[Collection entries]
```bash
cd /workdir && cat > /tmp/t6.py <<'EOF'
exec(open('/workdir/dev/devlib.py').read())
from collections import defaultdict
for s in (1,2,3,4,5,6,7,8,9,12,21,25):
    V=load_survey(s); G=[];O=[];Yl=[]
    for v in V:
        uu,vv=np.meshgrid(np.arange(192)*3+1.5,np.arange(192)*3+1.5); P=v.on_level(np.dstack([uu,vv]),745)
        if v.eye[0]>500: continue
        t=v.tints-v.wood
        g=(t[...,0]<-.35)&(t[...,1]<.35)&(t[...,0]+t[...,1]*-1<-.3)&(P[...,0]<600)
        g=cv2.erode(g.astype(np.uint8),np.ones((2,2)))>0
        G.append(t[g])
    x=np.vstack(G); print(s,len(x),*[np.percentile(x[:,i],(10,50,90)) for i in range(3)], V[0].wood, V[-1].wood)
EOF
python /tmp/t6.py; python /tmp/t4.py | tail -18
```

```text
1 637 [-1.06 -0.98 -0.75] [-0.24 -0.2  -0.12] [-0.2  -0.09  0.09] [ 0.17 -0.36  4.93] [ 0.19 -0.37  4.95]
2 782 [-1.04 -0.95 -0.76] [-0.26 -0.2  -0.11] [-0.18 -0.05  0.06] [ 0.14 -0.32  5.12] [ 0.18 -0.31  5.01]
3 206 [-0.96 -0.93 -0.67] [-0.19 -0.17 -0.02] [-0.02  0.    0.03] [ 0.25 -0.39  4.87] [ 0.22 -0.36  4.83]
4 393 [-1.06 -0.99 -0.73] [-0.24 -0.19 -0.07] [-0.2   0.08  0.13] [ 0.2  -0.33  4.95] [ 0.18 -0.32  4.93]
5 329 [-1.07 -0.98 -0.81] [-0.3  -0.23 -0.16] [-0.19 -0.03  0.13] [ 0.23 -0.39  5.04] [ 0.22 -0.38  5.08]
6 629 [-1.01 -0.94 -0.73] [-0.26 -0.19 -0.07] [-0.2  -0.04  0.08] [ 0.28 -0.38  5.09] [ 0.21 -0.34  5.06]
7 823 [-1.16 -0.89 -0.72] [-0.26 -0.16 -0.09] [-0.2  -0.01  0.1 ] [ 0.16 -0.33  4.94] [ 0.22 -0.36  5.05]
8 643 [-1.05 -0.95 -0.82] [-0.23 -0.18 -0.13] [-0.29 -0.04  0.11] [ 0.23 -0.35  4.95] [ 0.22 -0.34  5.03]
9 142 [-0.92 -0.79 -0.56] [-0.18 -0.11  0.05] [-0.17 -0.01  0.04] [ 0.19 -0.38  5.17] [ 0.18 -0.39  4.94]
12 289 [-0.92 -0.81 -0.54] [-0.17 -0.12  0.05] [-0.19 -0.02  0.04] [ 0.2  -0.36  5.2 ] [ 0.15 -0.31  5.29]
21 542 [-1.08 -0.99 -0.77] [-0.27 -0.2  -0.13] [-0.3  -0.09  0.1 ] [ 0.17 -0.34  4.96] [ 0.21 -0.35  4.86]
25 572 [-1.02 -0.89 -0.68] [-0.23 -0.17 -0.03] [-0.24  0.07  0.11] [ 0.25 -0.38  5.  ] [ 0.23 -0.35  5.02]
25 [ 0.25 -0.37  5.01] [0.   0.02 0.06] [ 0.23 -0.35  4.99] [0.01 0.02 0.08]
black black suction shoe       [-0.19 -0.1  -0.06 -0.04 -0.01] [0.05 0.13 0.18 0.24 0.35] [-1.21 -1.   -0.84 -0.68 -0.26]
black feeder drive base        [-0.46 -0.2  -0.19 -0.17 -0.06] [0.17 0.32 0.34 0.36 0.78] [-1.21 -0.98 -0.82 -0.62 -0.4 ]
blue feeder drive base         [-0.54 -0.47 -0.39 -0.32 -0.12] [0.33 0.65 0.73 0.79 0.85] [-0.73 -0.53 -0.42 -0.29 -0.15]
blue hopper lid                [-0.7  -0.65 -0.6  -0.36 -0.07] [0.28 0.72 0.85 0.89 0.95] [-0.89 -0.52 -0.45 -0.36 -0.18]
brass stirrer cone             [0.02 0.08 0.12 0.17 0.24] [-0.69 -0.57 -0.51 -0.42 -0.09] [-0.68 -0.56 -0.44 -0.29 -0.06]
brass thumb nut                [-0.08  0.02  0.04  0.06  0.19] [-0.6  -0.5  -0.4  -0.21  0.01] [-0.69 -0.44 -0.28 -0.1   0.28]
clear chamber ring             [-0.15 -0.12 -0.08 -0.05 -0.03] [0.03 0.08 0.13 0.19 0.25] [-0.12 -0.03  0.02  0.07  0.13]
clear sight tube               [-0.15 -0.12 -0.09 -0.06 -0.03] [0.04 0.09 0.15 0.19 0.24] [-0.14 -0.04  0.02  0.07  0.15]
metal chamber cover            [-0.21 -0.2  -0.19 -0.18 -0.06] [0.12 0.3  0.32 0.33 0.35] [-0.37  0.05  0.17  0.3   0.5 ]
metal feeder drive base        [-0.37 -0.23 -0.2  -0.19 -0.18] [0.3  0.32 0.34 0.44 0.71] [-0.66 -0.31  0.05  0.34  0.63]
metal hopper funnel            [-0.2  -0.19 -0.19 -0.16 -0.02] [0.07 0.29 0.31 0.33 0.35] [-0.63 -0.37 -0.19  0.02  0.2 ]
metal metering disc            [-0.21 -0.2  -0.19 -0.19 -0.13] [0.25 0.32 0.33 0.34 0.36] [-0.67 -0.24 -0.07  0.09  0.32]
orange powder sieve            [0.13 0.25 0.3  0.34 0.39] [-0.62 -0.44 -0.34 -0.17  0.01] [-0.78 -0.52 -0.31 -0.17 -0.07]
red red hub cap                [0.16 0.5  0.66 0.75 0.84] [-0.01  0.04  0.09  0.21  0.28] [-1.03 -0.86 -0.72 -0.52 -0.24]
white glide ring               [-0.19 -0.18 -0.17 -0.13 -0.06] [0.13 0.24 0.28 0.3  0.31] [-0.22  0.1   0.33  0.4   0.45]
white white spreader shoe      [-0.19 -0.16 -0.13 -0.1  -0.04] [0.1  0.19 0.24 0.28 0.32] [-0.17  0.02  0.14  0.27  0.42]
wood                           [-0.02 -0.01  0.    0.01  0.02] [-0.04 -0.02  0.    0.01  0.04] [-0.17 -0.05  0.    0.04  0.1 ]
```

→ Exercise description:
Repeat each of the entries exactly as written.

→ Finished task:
```bash
cd /workdir && cat > /tmp/t6.py <<'EOF'
exec(open('/workdir/dev/devlib.py').read())
from collections import defaultdict
for s in (1,2,3,4,5,6,7,8,9,12,21,25):
    V=load_survey(s); G=[];O=[];Yl=[]
    for v in V:
        uu,vv=np.meshgrid(np.arange(192)*3+1.5,np.arange(192)*3+1.5); P=v.on_level(np.dstack([uu,vv]),745)
        if v.eye[0]>500: continue
        t=v.tints-v.wood
        g=(t[...,0]<-.35)&(t[...,1]<.35)&(t[...,0]+t[...,1]*-1<-.3)&(P[...,0]<600)
        g=cv2.erode(g.astype(np.uint8),np.ones((2,2)))>0
        G.append(t[g])
    x=np.vstack(G); print(s,len(x),*[np.percentile(x[:,i],(10,50,90)) for i in range(3)], V[0].wood, V[-1].wood)
EOF
python /tmp/t6.py; python /tmp/t4.py | tail -18
```

```text
1 637 [-1.06 -0.98 -0.75] [-0.24 -0.2  -0.12] [-0.2  -0.09  0.09] [ 0.17 -0.36  4.93] [ 0.19 -0.37  4.95]
2 782 [-1.04 -0.95 -0.76] [-0.26 -0.2  -0.11] [-0.18 -0.05  0.06] [ 0.14 -0.32  5.12] [ 0.18 -0.31  5.01]
3 206 [-0.96 -0.93 -0.67] [-0.19 -0.17 -0.02] [-0.02  0.    0.03] [ 0.25 -0.39  4.87] [ 0.22 -0.36  4.83]
4 393 [-1.06 -0.99 -0.73] [-0.24 -0.19 -0.07] [-0.2   0.08  0.13] [ 0.2  -0.33  4.95] [ 0.18 -0.32  4.93]
5 329 [-1.07 -0.98 -0.81] [-0.3  -0.23 -0.16] [-0.19 -0.03  0.13] [ 0.23 -0.39  5.04] [ 0.22 -0.38  5.08]
6 629 [-1.01 -0.94 -0.73] [-0.26 -0.19 -0.07] [-0.2  -0.04  0.08] [ 0.28 -0.38  5.09] [ 0.21 -0.34  5.06]
7 823 [-1.16 -0.89 -0.72] [-0.26 -0.16 -0.09] [-0.2  -0.01  0.1 ] [ 0.16 -0.33  4.94] [ 0.22 -0.36  5.05]
8 643 [-1.05 -0.95 -0.82] [-0.23 -0.18 -0.13] [-0.29 -0.04  0.11] [ 0.23 -0.35  4.95] [ 0.22 -0.34  5.03]
9 142 [-0.92 -0.79 -0.56] [-0.18 -0.11  0.05] [-0.17 -0.01  0.04] [ 0.19 -0.38  5.17] [ 0.18 -0.39  4.94]
12 289 [-0.92 -0.81 -0.54] [-0.17 -0.12  0.05] [-0.19 -0.02  0.04] [ 0.2  -0.36  5.2 ] [ 0.15 -0.31  5.29]
21 542 [-1.08 -0.99 -0.77] [-0.27 -0.2  -0.13] [-0.3  -0.09  0.1 ] [ 0.17 -0.34  4.96] [ 0.21 -0.35  4.86]
25 572 [-1.02 -0.89 -0.68] [-0.23 -0.17 -0.03] [-0.24  0.07  0.11] [ 0.25 -0.38  5.  ] [ 0.23 -0.35  5.02]
25 [ 0.25 -0.37  5.01] [0.   0.02 0.06] [ 0.23 -0.35  4.99] [0.01 0.02 0.08]
black black suction shoe       [-0.19 -0.1  -0.06 -0.04 -0.01] [0.05 0.13 0.18 0.24 0.35] [-1.21 -1.   -0.84 -0.68 -0.26]
black feeder drive base        [-0.46 -0.2  -0.19 -0.17 -0.06] [0.17 0.32 0.34 0.36 0.78] [-1.21 -0.98 -0.82 -0.62 -0.4 ]
blue feeder drive base         [-0.54 -0.47 -0.39 -0.32 -0.12] [0.33 0.65 0.73 0.79 0.85] [-0.73 -0.53 -0.42 -0.29 -0.15]
blue hopper lid                [-0.7  -0.65 -0.6  -0.36 -0.07] [0.28 0.72 0.85 0.89 0.95] [-0.89 -0.52 -0.45 -0.36 -0.18]
brass stirrer cone             [0.02 0.08 0.12 0.17 0.24] [-0.69 -0.57 -0.51 -0.42 -0.09] [-0.68 -0.56 -0.44 -0.29 -0.06]
brass thumb nut                [-0.08  0.02  0.04  0.06  0.19] [-0.6  -0.5  -0.4  -0.21  0.01] [-0.69 -0.44 -0.28 -0.1   0.28]
clear chamber ring             [-0.15 -0.12 -0.08 -0.05 -0.03] [0.03 0.08 0.13 0.19 0.25] [-0.12 -0.03  0.02  0.07  0.13]
clear sight tube               [-0.15 -0.12 -0.09 -0.06 -0.03] [0.04 0.09 0.15 0.19 0.24] [-0.14 -0.04  0.02  0.07  0.15]
metal chamber cover            [-0.21 -0.2  -0.19 -0.18 -0.06] [0.12 0.3  0.32 0.33 0.35] [-0.37  0.05  0.17  0.3   0.5 ]
metal feeder drive base        [-0.37 -0.23 -0.2  -0.19 -0.18] [0.3  0.32 0.34 0.44 0.71] [-0.66 -0.31  0.05  0.34  0.63]
metal hopper funnel            [-0.2  -0.19 -0.19 -0.16 -0.02] [0.07 0.29 0.31 0.33 0.35] [-0.63 -0.37 -0.19  0.02  0.2 ]
metal metering disc            [-0.21 -0.2  -0.19 -0.19 -0.13] [0.25 0.32 0.33 0.34 0.36] [-0.67 -0.24 -0.07  0.09  0.32]
orange powder sieve            [0.13 0.25 0.3  0.34 0.39] [-0.62 -0.44 -0.34 -0.17  0.01] [-0.78 -0.52 -0.31 -0.17 -0.07]
red red hub cap                [0.16 0.5  0.66 0.75 0.84] [-0.01  0.04  0.09  0.21  0.28] [-1.03 -0.86 -0.72 -0.52 -0.24]
white glide ring               [-0.19 -0.18 -0.17 -0.13 -0.06] [0.13 0.24 0.28 0.3  0.31] [-0.22  0.1   0.33  0.4   0.45]
white white spreader shoe      [-0.19 -0.16 -0.13 -0.1  -0.04] [0.1  0.19 0.24 0.28 0.32] [-0.17  0.02  0.14  0.27  0.42]
wood                           [-0.02 -0.01  0.    0.01  0.02] [-0.04 -0.02  0.    0.01  0.04] [-0.17 -0.05  0.    0.04  0.1 ]
```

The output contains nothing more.